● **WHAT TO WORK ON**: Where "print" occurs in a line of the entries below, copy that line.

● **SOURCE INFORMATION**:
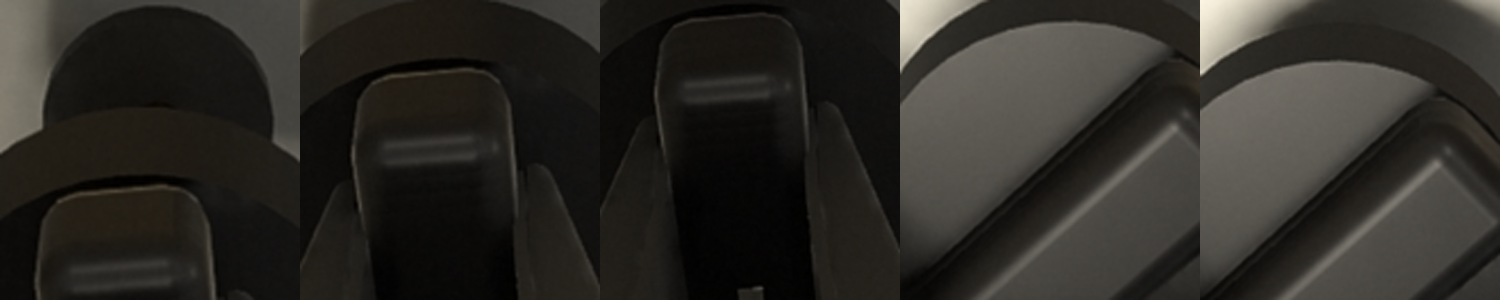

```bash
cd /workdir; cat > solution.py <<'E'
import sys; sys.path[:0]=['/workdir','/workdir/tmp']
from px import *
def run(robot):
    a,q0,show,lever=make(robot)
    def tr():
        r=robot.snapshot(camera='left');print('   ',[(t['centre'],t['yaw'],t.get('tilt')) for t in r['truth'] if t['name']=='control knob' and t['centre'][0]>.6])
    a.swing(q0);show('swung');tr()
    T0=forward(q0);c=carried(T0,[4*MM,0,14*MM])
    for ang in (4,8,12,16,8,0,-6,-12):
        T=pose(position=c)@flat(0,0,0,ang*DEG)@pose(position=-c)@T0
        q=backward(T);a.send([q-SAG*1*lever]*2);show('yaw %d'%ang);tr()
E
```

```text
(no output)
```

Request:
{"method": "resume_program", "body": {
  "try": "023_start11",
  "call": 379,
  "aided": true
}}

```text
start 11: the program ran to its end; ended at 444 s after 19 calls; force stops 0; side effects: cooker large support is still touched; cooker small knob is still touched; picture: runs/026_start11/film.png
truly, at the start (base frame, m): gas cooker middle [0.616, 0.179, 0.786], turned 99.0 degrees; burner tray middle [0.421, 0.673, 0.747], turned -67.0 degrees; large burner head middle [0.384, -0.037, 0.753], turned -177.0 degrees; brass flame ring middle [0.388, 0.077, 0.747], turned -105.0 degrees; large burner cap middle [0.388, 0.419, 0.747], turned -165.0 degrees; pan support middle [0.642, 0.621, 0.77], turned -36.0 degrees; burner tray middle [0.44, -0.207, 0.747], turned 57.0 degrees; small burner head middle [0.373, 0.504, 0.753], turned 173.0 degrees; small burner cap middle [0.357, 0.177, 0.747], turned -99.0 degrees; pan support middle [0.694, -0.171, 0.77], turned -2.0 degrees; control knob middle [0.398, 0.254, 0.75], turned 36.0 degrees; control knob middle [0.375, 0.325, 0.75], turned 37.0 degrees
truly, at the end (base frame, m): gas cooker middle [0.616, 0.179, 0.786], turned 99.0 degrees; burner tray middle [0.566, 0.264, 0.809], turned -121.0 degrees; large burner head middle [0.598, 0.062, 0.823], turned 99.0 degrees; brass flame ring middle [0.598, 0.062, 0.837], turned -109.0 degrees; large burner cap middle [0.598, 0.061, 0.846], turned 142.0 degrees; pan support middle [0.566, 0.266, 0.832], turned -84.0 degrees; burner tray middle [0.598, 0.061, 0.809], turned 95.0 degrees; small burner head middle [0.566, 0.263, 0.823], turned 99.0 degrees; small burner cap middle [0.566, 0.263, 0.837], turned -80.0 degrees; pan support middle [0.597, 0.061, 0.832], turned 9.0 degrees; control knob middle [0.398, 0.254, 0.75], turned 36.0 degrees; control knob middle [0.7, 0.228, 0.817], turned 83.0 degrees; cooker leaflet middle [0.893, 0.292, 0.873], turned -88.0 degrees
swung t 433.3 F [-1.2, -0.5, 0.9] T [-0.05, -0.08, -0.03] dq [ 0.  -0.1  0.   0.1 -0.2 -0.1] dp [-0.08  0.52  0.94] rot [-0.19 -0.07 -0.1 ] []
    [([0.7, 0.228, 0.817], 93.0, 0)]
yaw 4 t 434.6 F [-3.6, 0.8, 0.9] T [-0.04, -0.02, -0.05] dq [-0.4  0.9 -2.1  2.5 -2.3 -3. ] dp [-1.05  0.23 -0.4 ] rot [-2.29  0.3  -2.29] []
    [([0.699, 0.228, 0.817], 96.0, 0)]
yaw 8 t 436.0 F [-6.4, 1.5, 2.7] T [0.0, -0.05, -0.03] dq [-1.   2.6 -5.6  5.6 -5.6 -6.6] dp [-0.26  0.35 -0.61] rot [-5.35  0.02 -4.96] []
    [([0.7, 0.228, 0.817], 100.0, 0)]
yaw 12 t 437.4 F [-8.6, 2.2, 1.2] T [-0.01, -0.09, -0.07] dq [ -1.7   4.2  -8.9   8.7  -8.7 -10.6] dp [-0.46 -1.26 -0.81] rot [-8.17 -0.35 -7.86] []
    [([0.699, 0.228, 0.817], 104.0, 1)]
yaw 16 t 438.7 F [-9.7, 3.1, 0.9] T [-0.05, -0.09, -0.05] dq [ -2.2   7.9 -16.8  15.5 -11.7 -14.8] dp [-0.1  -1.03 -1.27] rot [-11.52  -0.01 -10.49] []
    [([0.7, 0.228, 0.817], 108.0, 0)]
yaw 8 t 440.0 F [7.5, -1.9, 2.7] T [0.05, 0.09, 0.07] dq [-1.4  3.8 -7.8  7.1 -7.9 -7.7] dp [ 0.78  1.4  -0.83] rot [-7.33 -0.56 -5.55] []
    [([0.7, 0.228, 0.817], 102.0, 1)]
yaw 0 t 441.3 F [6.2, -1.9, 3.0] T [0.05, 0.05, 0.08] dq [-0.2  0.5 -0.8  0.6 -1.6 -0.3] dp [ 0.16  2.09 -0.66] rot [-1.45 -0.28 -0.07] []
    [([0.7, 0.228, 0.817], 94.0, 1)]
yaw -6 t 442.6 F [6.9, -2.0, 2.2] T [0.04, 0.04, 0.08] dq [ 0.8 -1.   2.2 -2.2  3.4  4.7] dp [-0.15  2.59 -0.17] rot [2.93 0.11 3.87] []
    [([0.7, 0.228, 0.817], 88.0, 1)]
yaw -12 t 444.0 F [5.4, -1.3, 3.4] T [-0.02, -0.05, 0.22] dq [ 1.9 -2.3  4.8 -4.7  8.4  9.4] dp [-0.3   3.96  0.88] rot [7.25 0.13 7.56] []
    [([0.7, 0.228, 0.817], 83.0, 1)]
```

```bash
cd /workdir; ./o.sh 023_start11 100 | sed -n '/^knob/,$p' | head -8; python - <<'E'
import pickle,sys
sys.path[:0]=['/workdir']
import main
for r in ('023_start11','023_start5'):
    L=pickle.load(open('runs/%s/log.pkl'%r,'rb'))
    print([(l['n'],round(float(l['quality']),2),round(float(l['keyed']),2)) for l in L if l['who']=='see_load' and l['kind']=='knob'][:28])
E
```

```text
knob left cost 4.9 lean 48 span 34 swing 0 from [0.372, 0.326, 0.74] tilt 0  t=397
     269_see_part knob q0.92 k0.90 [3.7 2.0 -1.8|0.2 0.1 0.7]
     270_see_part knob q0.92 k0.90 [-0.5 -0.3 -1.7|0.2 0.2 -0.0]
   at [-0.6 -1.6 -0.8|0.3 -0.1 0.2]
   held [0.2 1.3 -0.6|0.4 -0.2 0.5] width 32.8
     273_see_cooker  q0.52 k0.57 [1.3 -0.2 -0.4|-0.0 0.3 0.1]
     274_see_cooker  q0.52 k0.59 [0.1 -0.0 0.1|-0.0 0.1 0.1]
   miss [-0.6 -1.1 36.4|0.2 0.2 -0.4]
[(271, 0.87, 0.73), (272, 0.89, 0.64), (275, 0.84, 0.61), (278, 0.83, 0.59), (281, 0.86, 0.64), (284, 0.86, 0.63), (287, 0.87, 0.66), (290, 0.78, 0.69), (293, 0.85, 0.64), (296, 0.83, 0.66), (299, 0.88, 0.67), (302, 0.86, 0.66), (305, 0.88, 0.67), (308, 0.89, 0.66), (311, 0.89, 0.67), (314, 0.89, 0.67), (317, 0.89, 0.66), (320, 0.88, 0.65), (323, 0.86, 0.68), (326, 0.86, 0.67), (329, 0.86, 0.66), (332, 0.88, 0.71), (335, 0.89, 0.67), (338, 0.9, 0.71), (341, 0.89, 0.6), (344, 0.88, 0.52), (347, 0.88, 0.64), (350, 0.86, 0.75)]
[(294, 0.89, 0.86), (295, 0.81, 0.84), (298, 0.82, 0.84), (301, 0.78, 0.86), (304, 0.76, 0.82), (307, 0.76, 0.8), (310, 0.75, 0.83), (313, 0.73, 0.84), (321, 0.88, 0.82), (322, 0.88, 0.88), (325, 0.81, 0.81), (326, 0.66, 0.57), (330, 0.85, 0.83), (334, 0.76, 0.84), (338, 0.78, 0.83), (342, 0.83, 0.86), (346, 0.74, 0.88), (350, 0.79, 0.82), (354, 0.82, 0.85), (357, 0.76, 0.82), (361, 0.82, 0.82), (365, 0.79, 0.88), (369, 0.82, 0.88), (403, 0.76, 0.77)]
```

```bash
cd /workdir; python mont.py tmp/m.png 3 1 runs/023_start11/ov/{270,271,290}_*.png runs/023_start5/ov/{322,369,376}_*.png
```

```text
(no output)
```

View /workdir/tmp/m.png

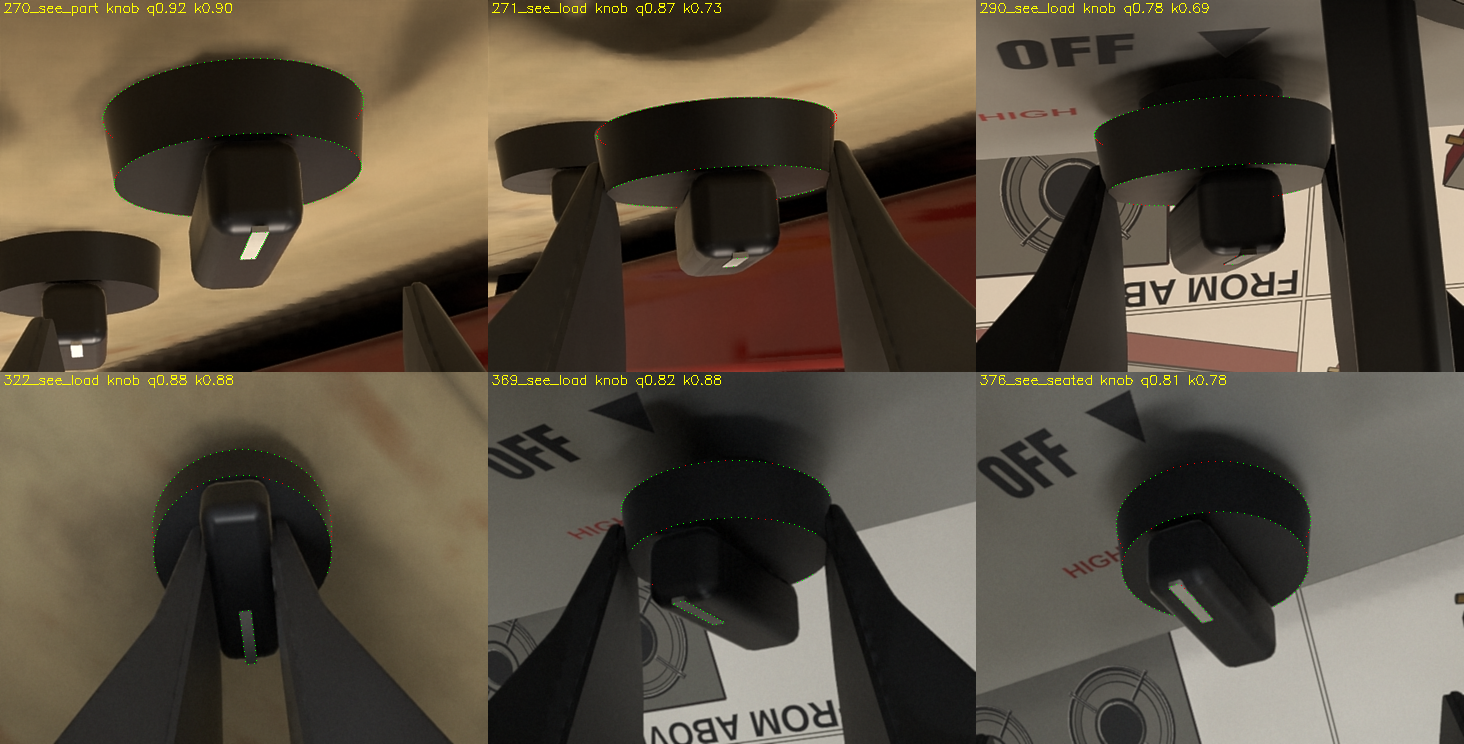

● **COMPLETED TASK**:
        r=robot.snapshot(camera='left');print('   ',[(t['centre'],t['yaw'],t.get('tilt')) for t in r['truth'] if t['name']=='control knob' and t['centre'][0]>.6])
    print([(l['n'],round(float(l['quality']),2),round(float(l['keyed']),2)) for l in L if l['who']=='see_load' and l['kind']=='knob'][:28])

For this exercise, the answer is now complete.